Ma’s eyes twinkled. “You leave that to me.”

That night, we left Tommy with Aunt Catherine, and Ma and Pa and I went for a walk along Clear Creek. We didn’t have a well yet, so we had to haul the water we used. Each of us carried a pail. When we reached the creek, Ma sat down on a rock and looked up at the sky. “There are thousands of stars, maybe more than that, but the mountains get in the way,” she said.

“Do you like the mountains now?” Pa asked dipping a bucket into the cold creek.

“They are comforting, especially at night. They are like having warm arms around me.” Ma sighed, then was silent for a moment, before she said, “I believe we have found an occupation for Lucy.” She talked slowly, as if she were choosing her words carefully. “She will open a shop that will sell yard goods and trims and findings. Women who have worn out their clothes traveling a thousand miles across the prairie will be anxious to make new ones. And they will want to go to quilting, too. There’s nothing that will make a cabin a home faster than bright quilts on the beds.”

Pa shrugged. “I don’t know much about such things.”

“We have checked around, the three of us”—she glanced at me—“the four of us, that is. There isn’t a woman who wouldn’t patronize such a shop. Of course, it will take a few months for the goods to arrive, so Lucy will have time to get everything ready.”

Pa stared at Clear Creek, which sent up white foam as it rushed over the rocks. In the moonlight, the foam looked like ice. He didn’t seem to be paying much attention as he dipped another pail into the water.

“There is just one problem,” Ma said.

Pa stopped, the pail only half filled.

“We need to find a place for Lucy’s store. We have looked all over Golden, and there isn’t a spot available. With the way Golden is booming, any store space is taken up the moment it is finished. I don’t know where in the world Lucy could open her shop.”

Pa turned to look at Ma then, his head cocked, waiting.

Ma smiled at him. “She wouldn’t need much space, Thomas, and you have room for several stores in that building.”

“But the space has all been promised. It will be much more profitable if we rent to a hardware store or a restaurant or a saloon.”

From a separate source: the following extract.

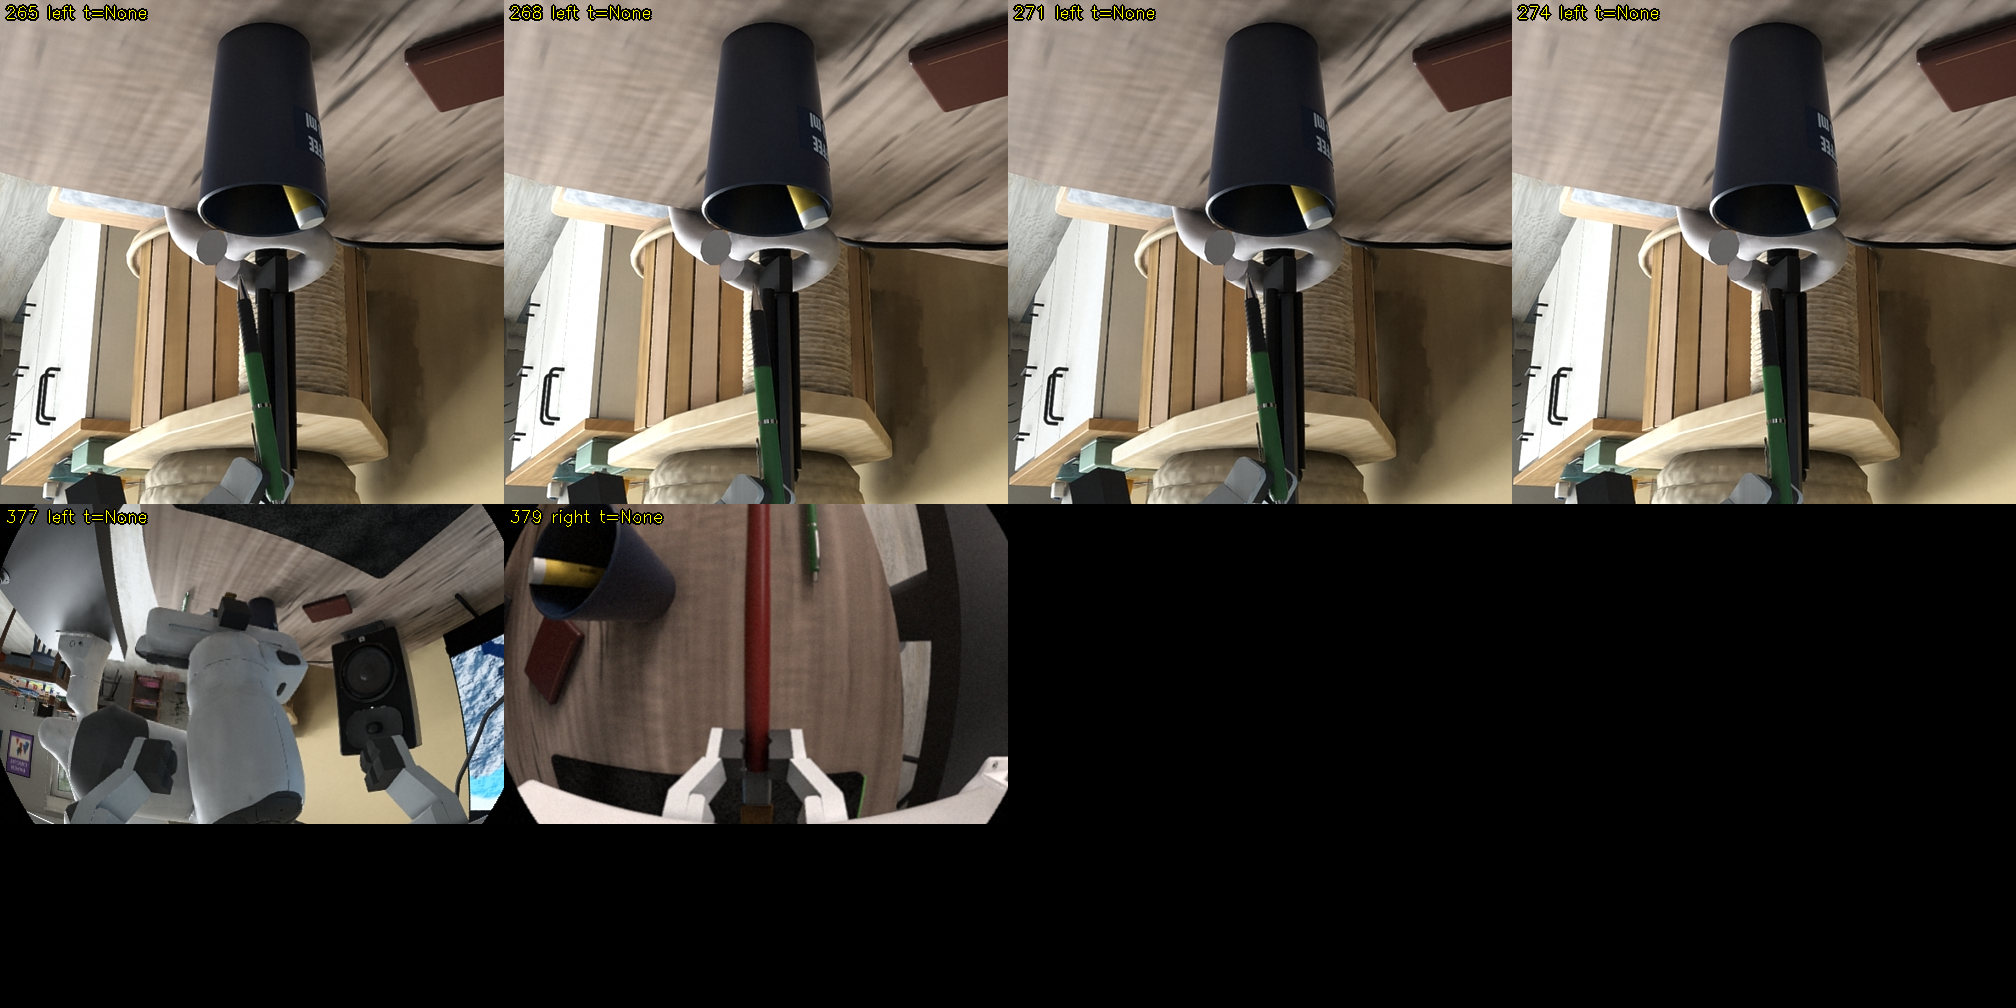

“A saloon!” Ma said. “Surely, you aren’t serious, Thomas.”

“I am. A saloon pays better than a bank. In fact, the space is already let. There’s nothing wrong with a well-run saloon. Where else would you expect men to go after a day’s work underground?” He added, “I doubt Lucy Bonner would want to be next door to such an establishment.”

“No.” Ma thought a moment. “But she could be upstairs. You could build a stairway on the side of the building. I don’t imagine you could rent that space to a saloon or any other business.”

“A lawyer or a doctor, maybe.”

“Lucy would pay every bit as much in rent, and her clients wouldn’t spit tobacco juice on the floor,” Ma said.

“Would women climb the stairs?”

“Women would climb a mountain to buy fabric for their quilts!”

“I don’t know, Meggie. I don’t like the idea of a woman renting from me.”

Ma turned to face Pa, her hands on her hips, “You listen to me, Thomas. A woman’s money is every bit as good as a man’s. When we arrived in Golden, you said you were beholden to me for giving up everything I cared about and for following you west. You said I was a dutiful wife. Now it is your turn to be a dutiful husband. I want you to rent that space to Lucy.”

Pa took a step backward, and still tending to a bucket, he put up his hands in surrender, water sloshing down his arms. Then he turned to me, the corners of his mouth lifted just a little. “Your ma does indeed have a stout heart.”

Chapter Twenty-One

THE QUILT THAT
WALKED TO GOLDEN

M
a and Aunt Catherine soaked in the afternoon sunlight that came through the windows in Mrs. Bonner’s shop, Golden Sewing Supplies. It was in an upstairs room of what Pa had named the Hatchett Block. The frame was small, and every so often, the women stood to roll up a completed section and expose a new portion of the quilt. Ma looked down at Tommy, who was sleeping in a basket beside her, then stretched and sat down again beside Aunt Catherine.

Mrs. Bonner picked up her needle and took several tiny stitches, but before she could pull the thread through the fabric sandwich of quilt top, batting, and backing, she stood up to greet a customer. It had been like that all afternoon. Mrs. Bonner would take a few stitches, then someone would climb the stairs to the store and ask for a spool of thread or a yard of calico.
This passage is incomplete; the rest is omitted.